As a Medicare beneficiary, if you retire and return to work, you can pause your Medicare Part B benefits and re-enroll in an employer insurance plan. When you retire fully, or the employer coverage ends, you can enroll back into Medicare Part B without paying the penalty.
Does My Employer Coverage Affect Enrollment in Medicare Part D?
If your employer insurance includes creditable prescription drug coverage, you do not need to enroll in a Medicare Part D plan till the employer coverage ends.
With a creditable coverage, you can delay enrollment to Medicare Part D without incurring any penalties.
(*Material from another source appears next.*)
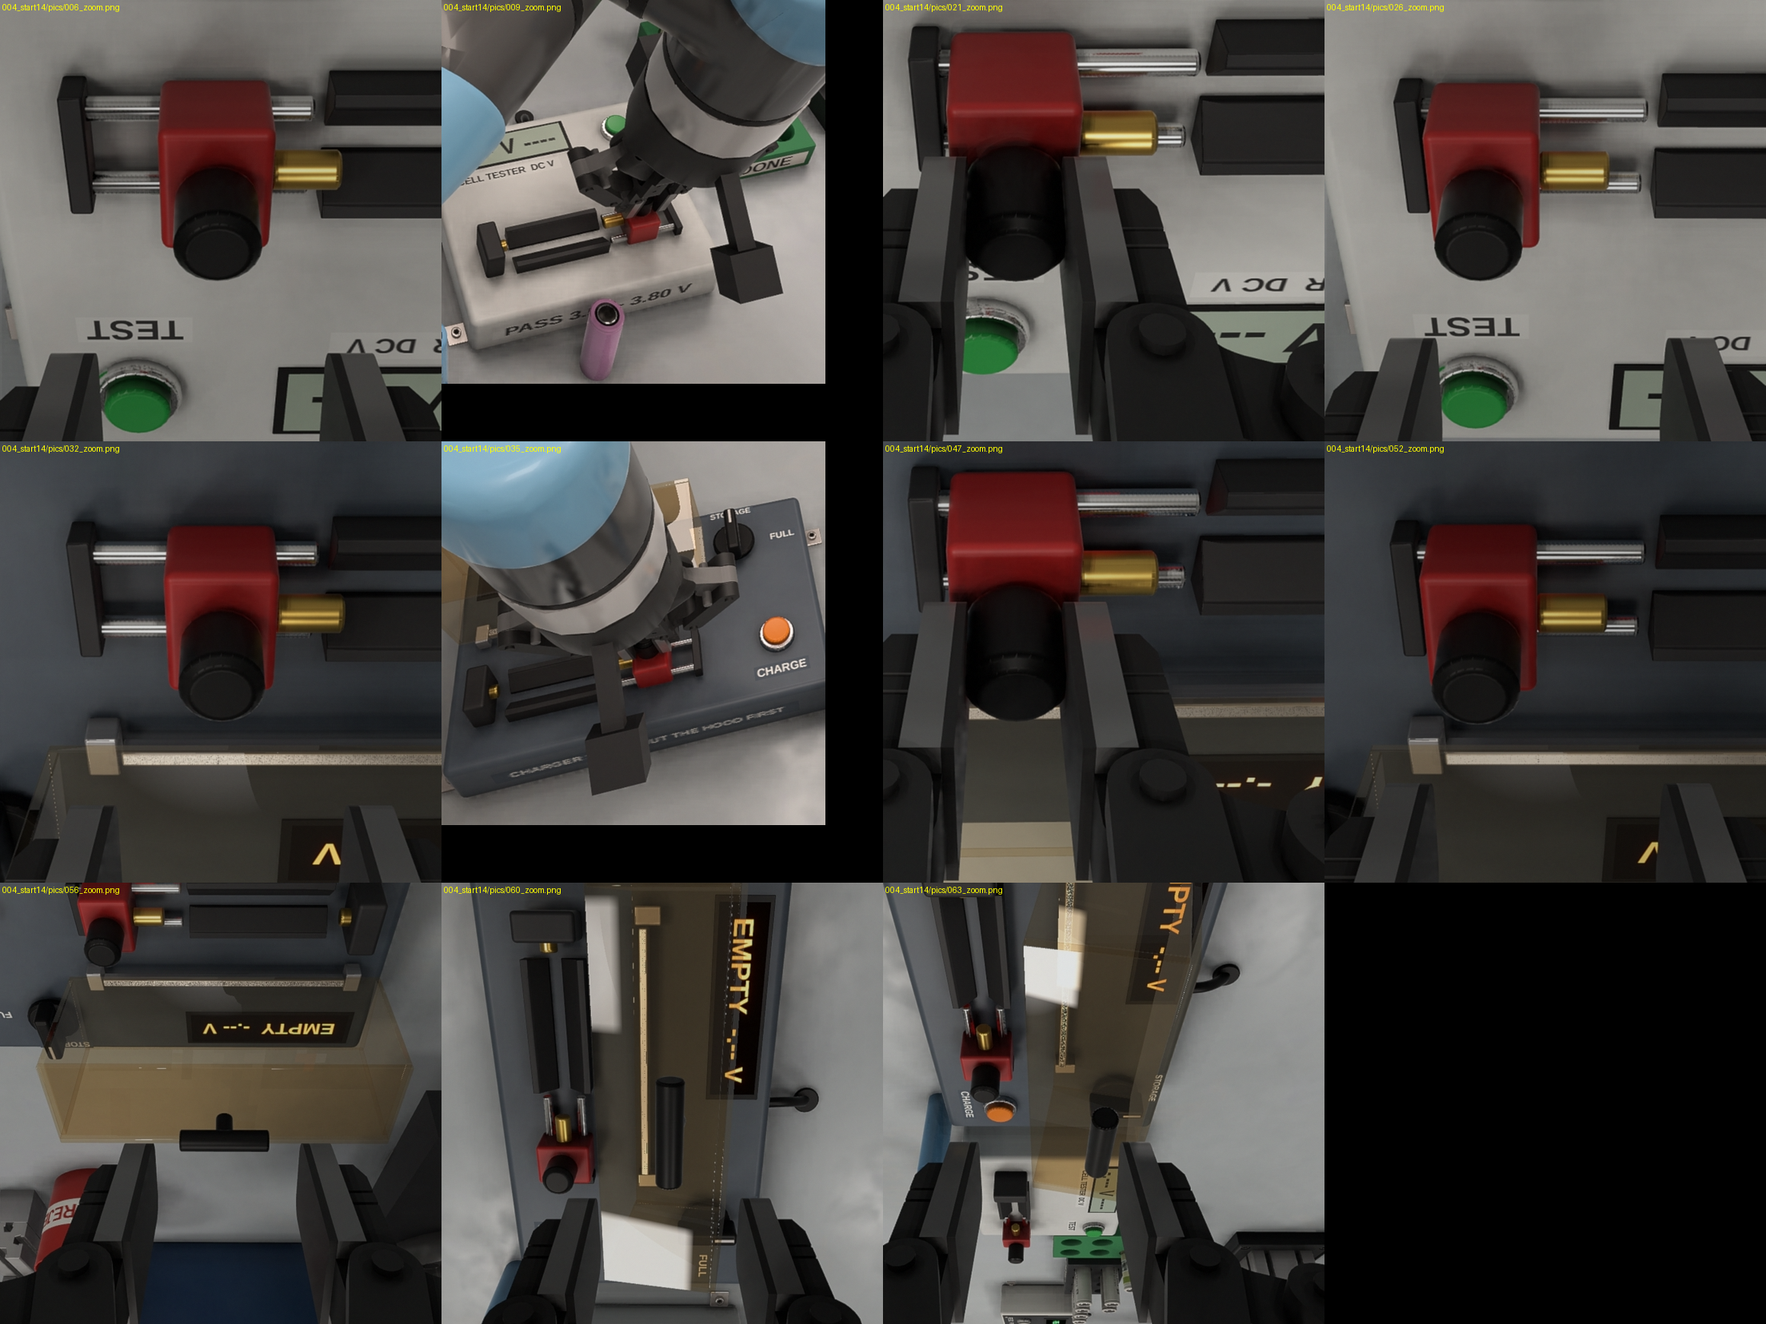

Since the coverages will not work together, you can enjoy prescription drug coverage from your employer insurance and stall Part D enrollment.
However, make sure you compare health needs, cost, and coverage when choosing between your employer insurance and Original Medicare plus a Medigap plan plus a Medicare Part D plan. Usually, one is more cost-effective than the other.
Does Having Both Medicare And Employer Benefits Cover My Spouse?
Medicare coverage doesn't extend to the beneficiary's spouse or dependents. If you (the employee) are a beneficiary of both Medicare and your employer insurance, know that Medicare is individual health insurance that covers only you (the employee). On the other hand, most group plans offer a level of coverage for spouses and dependents.
Medicare has separate eligibility rules for spouses of beneficiaries. These eligibility rules, such as early eligibility and premium-free Part A, should be considered when considering overall health plan enrollment.
What if My Employer Coverage Is That Of My Spouse's Current Employer?
If you have employer coverage, courtesy of your spouse, it doesn't affect your Medicare benefits.
Your spouse's plan becomes the primary payer if:
● You’re retired, but your spouse is still working.
● You’re covered by your spouse’s employer's coverage.
● Your spouse's employer has less than 20 employees but is part of a multi-employer plan or multiple employer plan.
● Your spouse’s employer has 20 or more employees.
Hence, your doctor or healthcare provider sends your bill to your spouse's insurance company first. Whatever is left unpaid is sent to Medicare for secondary payment. If both insurances do not cover some services, you will have to pay for them.